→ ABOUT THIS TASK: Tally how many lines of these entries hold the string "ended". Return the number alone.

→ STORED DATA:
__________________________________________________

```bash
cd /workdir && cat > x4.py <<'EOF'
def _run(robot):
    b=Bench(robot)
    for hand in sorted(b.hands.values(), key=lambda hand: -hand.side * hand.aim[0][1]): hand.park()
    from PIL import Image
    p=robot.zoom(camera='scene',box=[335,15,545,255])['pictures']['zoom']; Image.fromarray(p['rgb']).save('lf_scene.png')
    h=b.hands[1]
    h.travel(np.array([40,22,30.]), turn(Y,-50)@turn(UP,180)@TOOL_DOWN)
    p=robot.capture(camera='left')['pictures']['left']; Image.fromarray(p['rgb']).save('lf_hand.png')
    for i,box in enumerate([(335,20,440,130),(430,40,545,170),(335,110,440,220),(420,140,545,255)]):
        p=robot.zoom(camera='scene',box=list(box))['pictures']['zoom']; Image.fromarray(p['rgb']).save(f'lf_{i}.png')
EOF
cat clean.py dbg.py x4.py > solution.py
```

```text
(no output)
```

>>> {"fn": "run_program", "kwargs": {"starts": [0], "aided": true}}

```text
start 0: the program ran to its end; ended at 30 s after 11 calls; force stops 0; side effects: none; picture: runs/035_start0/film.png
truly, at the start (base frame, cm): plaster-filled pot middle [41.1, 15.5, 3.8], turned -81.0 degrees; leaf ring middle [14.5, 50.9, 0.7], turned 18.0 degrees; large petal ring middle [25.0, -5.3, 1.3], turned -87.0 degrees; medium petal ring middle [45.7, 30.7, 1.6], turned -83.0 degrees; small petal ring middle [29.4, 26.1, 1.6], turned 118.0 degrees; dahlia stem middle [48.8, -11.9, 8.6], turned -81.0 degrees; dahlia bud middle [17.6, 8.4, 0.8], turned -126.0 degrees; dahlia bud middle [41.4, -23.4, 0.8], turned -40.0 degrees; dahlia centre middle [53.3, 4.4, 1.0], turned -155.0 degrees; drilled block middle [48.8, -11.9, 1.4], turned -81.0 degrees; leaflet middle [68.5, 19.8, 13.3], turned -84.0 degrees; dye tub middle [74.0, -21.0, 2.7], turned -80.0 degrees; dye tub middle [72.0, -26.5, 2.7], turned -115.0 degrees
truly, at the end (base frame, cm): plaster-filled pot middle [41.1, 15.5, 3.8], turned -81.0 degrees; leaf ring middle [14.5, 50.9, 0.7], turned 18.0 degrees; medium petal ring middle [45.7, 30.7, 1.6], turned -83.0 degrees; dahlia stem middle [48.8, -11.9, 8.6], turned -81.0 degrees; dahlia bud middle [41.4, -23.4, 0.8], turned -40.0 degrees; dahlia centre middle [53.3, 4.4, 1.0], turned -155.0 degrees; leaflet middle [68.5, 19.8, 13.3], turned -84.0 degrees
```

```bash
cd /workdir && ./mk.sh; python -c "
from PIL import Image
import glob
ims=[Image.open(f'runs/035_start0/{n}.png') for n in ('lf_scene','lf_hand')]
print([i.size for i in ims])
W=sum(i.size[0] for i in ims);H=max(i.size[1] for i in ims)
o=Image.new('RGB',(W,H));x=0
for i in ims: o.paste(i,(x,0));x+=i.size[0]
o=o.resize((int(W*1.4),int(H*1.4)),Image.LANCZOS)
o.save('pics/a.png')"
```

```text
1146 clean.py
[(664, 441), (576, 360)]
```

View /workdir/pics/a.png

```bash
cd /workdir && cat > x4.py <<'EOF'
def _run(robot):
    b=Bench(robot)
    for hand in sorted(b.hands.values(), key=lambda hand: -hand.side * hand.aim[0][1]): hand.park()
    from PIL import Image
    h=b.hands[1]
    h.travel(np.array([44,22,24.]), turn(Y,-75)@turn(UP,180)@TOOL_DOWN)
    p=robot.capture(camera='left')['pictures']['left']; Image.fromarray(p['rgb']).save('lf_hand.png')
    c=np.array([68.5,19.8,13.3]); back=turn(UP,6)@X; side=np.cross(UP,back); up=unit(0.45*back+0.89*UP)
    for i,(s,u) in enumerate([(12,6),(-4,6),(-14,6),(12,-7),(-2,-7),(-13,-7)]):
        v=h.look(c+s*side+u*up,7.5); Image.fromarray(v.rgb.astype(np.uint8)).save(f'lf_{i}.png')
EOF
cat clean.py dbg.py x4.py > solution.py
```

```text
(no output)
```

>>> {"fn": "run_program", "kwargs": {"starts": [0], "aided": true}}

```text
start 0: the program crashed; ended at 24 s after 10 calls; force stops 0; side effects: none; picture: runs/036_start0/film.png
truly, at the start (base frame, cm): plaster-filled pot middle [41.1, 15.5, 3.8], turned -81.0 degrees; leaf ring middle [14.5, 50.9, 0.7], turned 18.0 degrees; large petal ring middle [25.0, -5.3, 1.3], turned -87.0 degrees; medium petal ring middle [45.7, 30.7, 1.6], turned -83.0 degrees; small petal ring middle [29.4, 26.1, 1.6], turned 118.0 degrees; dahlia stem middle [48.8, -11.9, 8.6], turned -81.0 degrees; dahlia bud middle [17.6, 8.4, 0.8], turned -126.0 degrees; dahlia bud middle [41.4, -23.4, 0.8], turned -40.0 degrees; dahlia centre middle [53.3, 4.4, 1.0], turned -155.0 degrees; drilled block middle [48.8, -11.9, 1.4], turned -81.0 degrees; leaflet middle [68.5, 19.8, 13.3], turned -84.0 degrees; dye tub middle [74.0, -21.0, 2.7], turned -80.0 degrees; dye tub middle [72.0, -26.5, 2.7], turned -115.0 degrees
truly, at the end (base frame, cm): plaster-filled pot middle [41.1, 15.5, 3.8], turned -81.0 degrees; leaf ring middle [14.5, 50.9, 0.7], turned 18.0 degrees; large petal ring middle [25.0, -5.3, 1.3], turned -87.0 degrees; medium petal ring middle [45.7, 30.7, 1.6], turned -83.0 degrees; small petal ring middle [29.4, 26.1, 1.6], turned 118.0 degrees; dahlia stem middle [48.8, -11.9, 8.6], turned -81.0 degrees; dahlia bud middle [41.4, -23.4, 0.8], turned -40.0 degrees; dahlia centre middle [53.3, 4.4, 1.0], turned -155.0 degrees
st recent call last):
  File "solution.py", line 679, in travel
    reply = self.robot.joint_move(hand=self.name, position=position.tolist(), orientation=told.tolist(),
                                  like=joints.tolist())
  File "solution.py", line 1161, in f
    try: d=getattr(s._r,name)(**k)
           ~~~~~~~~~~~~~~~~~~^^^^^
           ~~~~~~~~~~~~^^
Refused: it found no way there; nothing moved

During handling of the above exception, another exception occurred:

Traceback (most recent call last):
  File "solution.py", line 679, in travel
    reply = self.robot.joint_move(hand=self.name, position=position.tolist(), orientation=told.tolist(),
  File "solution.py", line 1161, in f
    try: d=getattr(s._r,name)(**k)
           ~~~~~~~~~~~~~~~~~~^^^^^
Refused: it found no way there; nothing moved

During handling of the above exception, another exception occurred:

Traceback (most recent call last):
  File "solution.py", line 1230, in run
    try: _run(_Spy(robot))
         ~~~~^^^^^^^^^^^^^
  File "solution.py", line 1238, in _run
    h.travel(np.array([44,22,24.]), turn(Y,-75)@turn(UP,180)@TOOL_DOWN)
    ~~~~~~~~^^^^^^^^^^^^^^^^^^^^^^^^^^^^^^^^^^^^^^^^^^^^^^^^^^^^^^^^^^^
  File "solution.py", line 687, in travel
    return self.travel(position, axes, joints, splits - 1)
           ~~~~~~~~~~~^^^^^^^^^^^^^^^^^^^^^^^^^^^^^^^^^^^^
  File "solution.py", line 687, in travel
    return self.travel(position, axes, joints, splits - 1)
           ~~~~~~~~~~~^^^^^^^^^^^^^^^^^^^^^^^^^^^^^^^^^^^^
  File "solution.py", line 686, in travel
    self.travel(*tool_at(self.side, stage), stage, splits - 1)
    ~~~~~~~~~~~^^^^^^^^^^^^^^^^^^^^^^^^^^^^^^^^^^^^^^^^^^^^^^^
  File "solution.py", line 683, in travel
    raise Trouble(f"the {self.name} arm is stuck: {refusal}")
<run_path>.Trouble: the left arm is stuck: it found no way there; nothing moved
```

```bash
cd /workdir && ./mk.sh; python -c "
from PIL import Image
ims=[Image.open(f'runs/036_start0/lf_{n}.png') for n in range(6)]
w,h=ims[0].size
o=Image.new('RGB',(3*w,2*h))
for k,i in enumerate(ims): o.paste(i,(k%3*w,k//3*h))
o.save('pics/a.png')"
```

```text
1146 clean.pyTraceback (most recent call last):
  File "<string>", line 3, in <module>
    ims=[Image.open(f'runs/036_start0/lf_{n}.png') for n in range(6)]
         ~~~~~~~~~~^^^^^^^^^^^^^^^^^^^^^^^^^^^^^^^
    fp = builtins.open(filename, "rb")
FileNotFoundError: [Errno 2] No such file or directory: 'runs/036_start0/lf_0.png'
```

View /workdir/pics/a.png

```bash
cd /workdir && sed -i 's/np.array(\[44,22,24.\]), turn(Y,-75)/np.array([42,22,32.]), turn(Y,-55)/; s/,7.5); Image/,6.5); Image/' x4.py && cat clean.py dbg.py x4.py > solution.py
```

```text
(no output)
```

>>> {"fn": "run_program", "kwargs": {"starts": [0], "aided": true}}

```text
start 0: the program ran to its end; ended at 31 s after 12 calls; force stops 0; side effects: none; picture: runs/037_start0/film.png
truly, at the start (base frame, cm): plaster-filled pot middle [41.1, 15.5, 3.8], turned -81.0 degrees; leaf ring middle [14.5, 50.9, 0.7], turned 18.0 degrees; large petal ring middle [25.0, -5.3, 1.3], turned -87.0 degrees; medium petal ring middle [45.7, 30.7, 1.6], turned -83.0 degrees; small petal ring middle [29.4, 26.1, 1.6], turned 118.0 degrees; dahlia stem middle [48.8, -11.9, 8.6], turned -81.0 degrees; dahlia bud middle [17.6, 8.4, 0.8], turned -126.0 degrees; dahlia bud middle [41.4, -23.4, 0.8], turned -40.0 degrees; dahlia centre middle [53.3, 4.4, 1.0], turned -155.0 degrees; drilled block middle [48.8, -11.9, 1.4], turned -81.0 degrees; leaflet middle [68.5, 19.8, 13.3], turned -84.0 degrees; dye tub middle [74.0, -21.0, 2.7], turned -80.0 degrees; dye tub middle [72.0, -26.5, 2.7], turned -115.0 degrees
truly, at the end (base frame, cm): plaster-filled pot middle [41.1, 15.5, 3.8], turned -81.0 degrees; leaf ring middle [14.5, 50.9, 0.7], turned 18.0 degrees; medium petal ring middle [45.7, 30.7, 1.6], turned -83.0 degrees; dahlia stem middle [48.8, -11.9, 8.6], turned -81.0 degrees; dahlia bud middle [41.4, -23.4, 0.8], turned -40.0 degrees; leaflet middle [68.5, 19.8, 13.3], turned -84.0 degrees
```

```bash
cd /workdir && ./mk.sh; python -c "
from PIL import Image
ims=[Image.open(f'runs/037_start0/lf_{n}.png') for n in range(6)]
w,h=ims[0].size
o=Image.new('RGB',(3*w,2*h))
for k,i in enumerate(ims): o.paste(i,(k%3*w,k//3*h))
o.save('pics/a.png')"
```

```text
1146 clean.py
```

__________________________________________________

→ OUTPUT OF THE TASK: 3